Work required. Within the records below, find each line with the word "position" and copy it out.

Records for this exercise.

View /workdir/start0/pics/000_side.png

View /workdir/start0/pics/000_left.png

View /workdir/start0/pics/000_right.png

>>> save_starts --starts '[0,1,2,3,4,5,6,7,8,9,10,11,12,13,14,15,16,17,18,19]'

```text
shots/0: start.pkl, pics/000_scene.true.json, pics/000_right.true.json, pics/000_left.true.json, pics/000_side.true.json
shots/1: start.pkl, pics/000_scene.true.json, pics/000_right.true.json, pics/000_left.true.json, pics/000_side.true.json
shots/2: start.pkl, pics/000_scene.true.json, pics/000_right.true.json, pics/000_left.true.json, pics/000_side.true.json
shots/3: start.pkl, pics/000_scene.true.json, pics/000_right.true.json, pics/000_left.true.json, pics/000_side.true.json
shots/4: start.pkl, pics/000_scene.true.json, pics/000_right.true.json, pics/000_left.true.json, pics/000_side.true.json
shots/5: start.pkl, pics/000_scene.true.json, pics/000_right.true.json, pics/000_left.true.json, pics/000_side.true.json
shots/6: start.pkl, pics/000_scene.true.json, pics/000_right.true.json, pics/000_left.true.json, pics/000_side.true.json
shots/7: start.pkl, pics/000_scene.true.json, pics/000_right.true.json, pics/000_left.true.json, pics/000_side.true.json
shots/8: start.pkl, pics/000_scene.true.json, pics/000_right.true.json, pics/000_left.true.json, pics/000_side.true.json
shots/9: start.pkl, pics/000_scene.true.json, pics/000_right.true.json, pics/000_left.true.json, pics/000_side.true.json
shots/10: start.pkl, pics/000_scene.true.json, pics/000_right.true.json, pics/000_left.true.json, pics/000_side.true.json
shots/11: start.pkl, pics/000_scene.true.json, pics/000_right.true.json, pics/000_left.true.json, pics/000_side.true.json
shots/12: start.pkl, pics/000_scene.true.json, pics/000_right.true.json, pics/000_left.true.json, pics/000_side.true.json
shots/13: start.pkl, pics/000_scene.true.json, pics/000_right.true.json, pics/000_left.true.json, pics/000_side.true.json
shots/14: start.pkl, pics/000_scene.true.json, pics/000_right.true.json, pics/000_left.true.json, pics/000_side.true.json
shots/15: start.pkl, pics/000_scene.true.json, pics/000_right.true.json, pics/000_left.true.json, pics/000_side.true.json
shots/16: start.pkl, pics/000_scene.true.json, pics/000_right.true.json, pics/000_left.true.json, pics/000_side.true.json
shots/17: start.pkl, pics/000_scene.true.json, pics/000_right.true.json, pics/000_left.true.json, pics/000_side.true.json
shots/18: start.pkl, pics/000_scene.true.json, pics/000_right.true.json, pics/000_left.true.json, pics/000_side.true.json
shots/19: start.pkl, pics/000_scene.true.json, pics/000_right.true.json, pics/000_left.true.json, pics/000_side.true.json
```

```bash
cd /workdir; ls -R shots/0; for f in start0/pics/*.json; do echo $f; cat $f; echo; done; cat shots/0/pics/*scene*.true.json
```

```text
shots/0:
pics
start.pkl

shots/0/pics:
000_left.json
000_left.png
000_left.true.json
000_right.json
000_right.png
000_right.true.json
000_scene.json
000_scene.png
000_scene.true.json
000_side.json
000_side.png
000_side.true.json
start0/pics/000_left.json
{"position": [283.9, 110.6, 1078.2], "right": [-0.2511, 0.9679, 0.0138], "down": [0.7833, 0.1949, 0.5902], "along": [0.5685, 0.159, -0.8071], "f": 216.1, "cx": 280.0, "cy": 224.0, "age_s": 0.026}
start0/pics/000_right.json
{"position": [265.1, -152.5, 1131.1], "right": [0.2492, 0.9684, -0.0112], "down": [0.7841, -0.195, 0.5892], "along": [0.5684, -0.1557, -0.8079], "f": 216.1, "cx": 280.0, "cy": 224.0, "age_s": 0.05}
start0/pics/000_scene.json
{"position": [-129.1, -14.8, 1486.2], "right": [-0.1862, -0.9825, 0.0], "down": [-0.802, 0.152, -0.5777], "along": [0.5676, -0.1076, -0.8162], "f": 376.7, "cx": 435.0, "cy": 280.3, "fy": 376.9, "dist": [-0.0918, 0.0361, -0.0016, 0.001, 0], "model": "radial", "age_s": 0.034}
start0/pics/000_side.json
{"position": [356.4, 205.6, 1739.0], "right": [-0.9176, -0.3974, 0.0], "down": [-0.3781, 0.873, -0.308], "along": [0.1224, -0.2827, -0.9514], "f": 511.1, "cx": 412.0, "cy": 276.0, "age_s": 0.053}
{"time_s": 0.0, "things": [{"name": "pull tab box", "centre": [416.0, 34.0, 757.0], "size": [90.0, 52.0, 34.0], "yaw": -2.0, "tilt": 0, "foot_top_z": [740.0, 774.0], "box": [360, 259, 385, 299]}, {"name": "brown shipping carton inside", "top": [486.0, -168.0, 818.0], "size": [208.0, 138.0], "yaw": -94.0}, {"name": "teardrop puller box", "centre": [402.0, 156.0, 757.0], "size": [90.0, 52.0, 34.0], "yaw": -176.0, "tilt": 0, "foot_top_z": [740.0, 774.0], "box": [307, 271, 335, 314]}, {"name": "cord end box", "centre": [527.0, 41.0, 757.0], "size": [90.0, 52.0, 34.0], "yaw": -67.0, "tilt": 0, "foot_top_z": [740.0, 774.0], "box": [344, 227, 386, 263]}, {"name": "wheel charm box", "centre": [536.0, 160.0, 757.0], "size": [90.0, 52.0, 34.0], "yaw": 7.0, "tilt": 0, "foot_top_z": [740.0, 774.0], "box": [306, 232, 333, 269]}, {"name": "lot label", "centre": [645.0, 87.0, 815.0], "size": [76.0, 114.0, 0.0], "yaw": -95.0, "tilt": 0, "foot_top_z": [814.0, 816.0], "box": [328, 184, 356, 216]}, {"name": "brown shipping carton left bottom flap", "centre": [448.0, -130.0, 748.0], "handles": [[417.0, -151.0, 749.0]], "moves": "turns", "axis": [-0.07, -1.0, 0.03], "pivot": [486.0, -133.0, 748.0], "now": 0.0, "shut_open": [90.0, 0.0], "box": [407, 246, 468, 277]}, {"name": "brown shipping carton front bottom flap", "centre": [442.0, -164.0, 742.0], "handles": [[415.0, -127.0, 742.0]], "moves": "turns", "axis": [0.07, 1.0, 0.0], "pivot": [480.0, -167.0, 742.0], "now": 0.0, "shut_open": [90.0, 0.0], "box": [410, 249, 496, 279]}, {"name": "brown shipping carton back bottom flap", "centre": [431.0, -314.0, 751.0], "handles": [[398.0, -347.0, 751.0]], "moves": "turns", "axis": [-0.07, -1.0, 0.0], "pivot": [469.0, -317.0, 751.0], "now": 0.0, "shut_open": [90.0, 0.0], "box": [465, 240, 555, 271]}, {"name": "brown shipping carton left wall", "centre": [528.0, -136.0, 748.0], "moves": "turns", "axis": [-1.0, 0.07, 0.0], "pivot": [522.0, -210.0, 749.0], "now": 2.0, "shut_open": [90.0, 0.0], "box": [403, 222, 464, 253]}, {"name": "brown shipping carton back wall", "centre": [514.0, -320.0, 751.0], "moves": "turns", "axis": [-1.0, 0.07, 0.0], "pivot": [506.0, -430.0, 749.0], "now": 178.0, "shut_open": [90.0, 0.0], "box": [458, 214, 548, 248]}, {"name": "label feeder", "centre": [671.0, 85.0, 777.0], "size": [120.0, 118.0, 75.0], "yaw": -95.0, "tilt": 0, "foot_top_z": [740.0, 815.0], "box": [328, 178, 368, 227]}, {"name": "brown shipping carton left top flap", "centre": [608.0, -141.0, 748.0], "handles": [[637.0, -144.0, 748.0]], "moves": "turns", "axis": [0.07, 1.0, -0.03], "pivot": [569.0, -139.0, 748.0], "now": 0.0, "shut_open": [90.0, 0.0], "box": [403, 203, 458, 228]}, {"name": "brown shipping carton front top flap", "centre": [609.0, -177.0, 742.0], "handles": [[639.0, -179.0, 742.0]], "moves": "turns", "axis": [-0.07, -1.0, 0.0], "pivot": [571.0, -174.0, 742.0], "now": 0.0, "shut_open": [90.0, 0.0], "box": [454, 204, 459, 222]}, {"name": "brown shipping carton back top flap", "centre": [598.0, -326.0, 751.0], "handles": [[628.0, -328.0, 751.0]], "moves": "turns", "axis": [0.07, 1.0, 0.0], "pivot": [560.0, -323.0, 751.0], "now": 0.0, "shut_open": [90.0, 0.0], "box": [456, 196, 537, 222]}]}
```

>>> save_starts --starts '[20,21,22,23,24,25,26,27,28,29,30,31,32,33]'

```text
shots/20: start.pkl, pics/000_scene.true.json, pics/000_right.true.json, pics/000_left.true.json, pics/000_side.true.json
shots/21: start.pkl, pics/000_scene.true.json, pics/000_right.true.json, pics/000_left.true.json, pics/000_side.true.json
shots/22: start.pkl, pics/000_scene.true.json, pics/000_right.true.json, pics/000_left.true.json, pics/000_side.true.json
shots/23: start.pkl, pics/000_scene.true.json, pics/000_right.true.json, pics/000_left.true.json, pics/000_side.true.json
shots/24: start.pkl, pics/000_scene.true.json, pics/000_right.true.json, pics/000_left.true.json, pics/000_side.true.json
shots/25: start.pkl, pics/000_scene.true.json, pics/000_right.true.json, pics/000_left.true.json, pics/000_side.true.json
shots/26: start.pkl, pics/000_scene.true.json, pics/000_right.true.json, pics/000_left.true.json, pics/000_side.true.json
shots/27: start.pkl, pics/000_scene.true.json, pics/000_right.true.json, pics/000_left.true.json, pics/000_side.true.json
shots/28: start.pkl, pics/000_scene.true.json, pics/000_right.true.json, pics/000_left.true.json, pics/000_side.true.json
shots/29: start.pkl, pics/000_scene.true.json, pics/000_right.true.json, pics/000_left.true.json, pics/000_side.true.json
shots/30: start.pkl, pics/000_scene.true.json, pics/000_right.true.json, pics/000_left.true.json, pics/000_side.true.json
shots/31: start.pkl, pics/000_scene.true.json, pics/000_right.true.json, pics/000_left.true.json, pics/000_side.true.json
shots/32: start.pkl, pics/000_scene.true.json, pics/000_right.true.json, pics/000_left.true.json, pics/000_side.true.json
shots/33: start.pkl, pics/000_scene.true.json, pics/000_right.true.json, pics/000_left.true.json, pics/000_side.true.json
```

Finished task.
{"position": [283.9, 110.6, 1078.2], "right": [-0.2511, 0.9679, 0.0138], "down": [0.7833, 0.1949, 0.5902], "along": [0.5685, 0.159, -0.8071], "f": 216.1, "cx": 280.0, "cy": 224.0, "age_s": 0.026}
{"position": [265.1, -152.5, 1131.1], "right": [0.2492, 0.9684, -0.0112], "down": [0.7841, -0.195, 0.5892], "along": [0.5684, -0.1557, -0.8079], "f": 216.1, "cx": 280.0, "cy": 224.0, "age_s": 0.05}
{"position": [-129.1, -14.8, 1486.2], "right": [-0.1862, -0.9825, 0.0], "down": [-0.802, 0.152, -0.5777], "along": [0.5676, -0.1076, -0.8162], "f": 376.7, "cx": 435.0, "cy": 280.3, "fy": 376.9, "dist": [-0.0918, 0.0361, -0.0016, 0.001, 0], "model": "radial", "age_s": 0.034}
{"position": [356.4, 205.6, 1739.0], "right": [-0.9176, -0.3974, 0.0], "down": [-0.3781, 0.873, -0.308], "along": [0.1224, -0.2827, -0.9514], "f": 511.1, "cx": 412.0, "cy": 276.0, "age_s": 0.053}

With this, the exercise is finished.